Sunday 13 October 2013— On Friday I worked with Nathan Holland again; we added users and authentication to the cat-rental site! It's like this: in the app/config directory of the source repository there lives a file named routes.rb, which which tells Rails what to do with requests! Like, routes.rb contains a line that says "get 'login', :to => 'sessions#new'", which means that if someone issues an HTTP GET request to /login at our application's domain, that what happens next is determined by the new method in the SessionsController. As it happens, all that does is send back the log-in form generated from the template at app/views/sessions/new.html.erb. When the user submits the form, a POST request is issued to /login, which gets routed to the create method in the SessionsController! That does a few things. First, it tries to find the user in the database using the supplied credentials (username and hash-of-password). If that doesn't work, it shovels a friendly incorrect-username-or-password message onto flash[:errors] and renders the log-in page again (including the message from the flash hash). But if the user was found, then it logs them in by setting their session token, storing their current-user status in an instance variable, shoveling a friendly "Logged in from #{location}" message onto flash[:messages] (the user's location can be determined using their IP and the Geocoder gem), and redirecting to the page with all the cats!
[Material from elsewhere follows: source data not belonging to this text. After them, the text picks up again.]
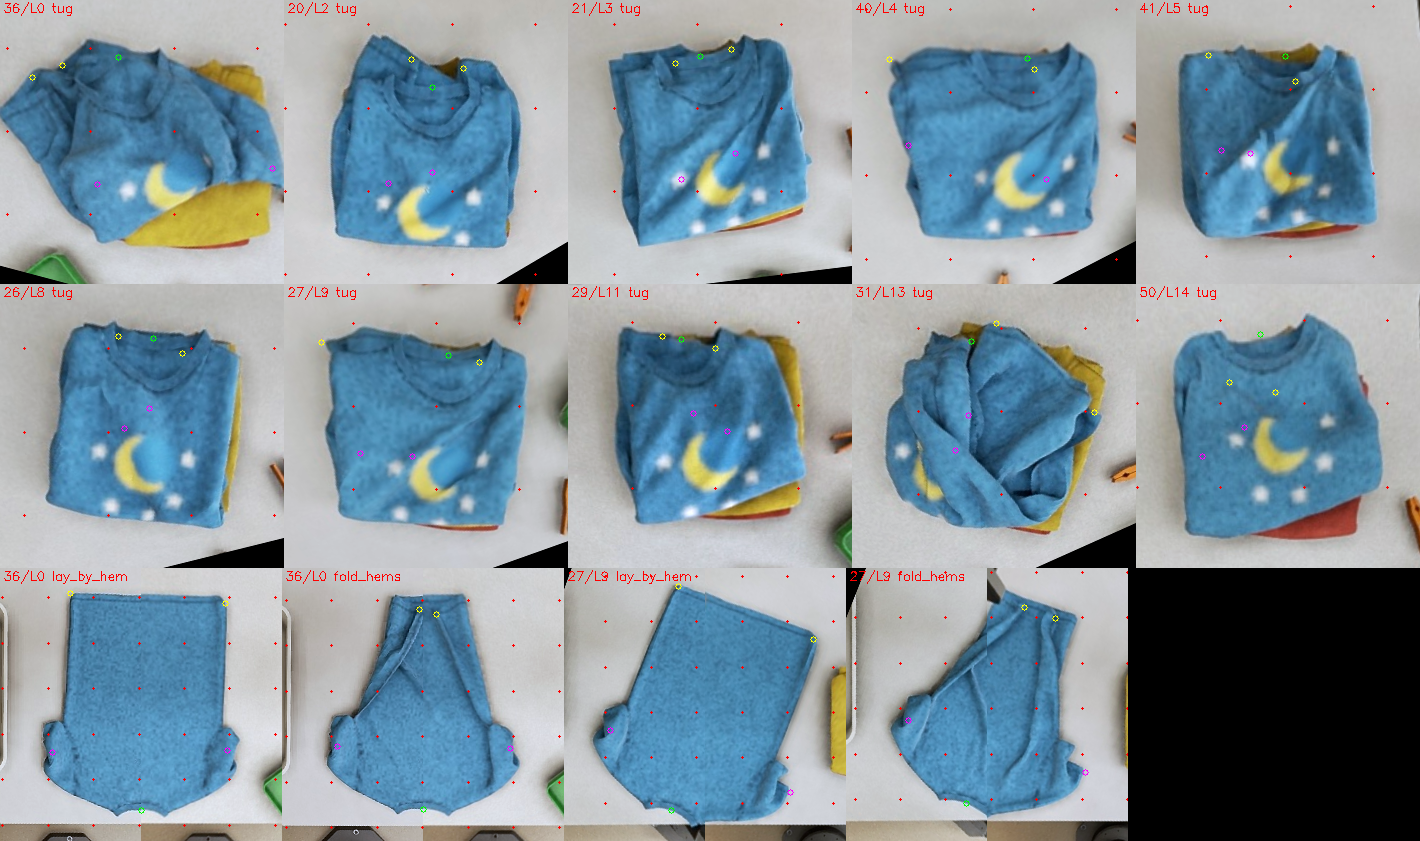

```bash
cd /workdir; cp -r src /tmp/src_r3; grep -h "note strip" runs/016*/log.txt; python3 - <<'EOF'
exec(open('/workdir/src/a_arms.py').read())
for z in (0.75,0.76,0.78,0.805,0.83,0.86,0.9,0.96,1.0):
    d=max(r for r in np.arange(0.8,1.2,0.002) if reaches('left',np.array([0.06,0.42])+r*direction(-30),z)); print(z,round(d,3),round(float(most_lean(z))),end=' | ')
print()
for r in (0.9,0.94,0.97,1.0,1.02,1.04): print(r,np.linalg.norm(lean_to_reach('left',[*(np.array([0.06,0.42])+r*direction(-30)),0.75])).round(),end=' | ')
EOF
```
Having accomplished this feat, Nathan and I spent a lot of time trying to push the application to Heroku so that we could test things like how to handle a user being logged in on several devices at once, but Heroku dislikes SQLite, and various attempts at troubleshooting the issue all failed horribly.

App Academy Diary, Week Three

Monday 30 September 2013— Today's assessment was implementing Crazy Eights in accordance with the given RSpec tests. In the afternoon, I worked with Dan Quan on exercises from the SQL Zoo, which varied wildly in difficulty.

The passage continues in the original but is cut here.